I haven’t noticed any obvious changes after stopping all supplementation. This is not surprising since most of their benefits are supposed to be long-term. If you happen to smoke cigarettes or take pharmaceutical or illegal drugs, you can halt those too for the purity challenge.
No porn
Lastly, I quit porn. I’m already familiar with the damaging effects of porn, particularly how it programs you to greatly desire sluts while harming long-term penis function, but what pushed me over the edge was that I was experiencing less spontaneous boners. For years I have been training myself to only get boners when I watched porn or was with a naked woman. Porn also caused me to masturbate not when I was horny but when I was bored.
Masturbating without porn meant that I had to be genuinely horny, enough to imagine sex with my mind, which I haven’t had to do in over 15 years.

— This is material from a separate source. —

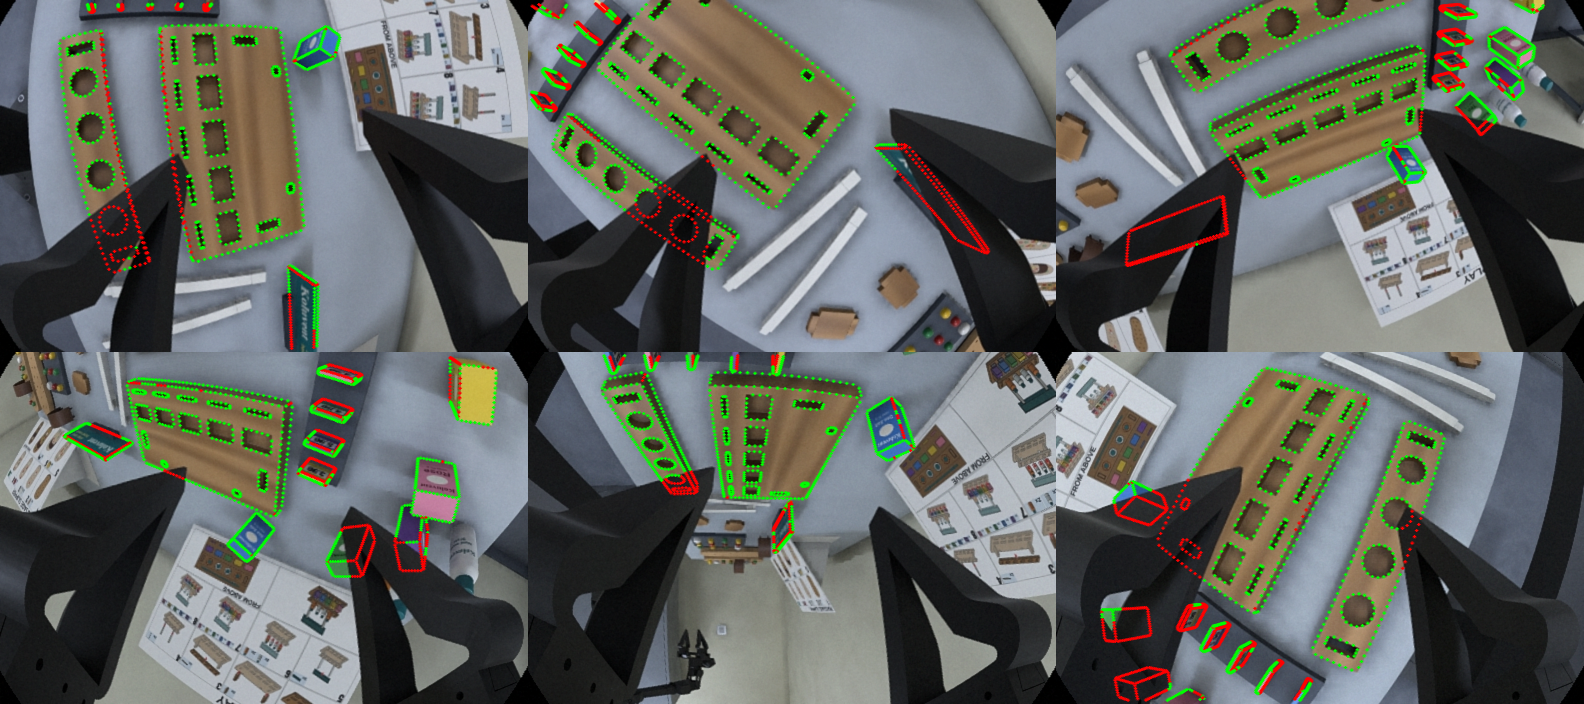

Since using your mind to masturbate isn’t as fun, the effect is you fap less and have a higher baseline of horniness that helps with your game.
Another big impact in not using porn is that I’m far more sensitive to seeing female flesh or images of girls in lingerie. It’s possible for me to get a half boner right now if I catch sight of a girl out my window in a bikini top. I’m 38 but feel that my penor vitality has gained a solid decade in youth. If you think you’re masturbating too much, you can also add no fap to the challenge.
Lessons from the purity challenge
Even after the 30 days of the challenge passed, I decided to continue because of the strong benefits. Not drinking caffeine has stabilized my energy, forcing me to fix fatigue with rest and sleep instead of the short-term benefit of coffee. Not drinking alcohol has improved my ability to seek a different kind of connection with women while I enjoy better mood and sleep. Not taking supplements has pushed me out the door to get more sun while improving my diet. And not watching porn has given me more frequent boners and higher overall horniness.
Another change is that I’ve become extremely perceptive to tiny changes in my body. Coffee and alcohol tend to mask your natural state, but now I can link a change in energy or mood to either my previous nights’ sleep, a meal I just ate, bad news I received, or a tense conversation I experienced. It has become easy to connect why I’m feeling a certain state with my most recent actions. This has led me to conclude that getting proper sleep is the absolute best way to have a good day. Following that is is avoiding foods that have high glycemic index like pizza, which may cause you to feel sleepy, and steering clear of people who start arguments or drama.
The first two weeks of the purity challenge may be a drag for you as your body copes with withdrawal symptoms, so wait until weeks three and four to observe its true benefits. I’ll certainly backslide when it comes to alcohol and coffee, but at least I’ll remember that their benefits are cancelled out by costs which have a measurable impact on my body, and that existing mainly on sleep, food, light teas, and water puts me close to my most primal animalistic state.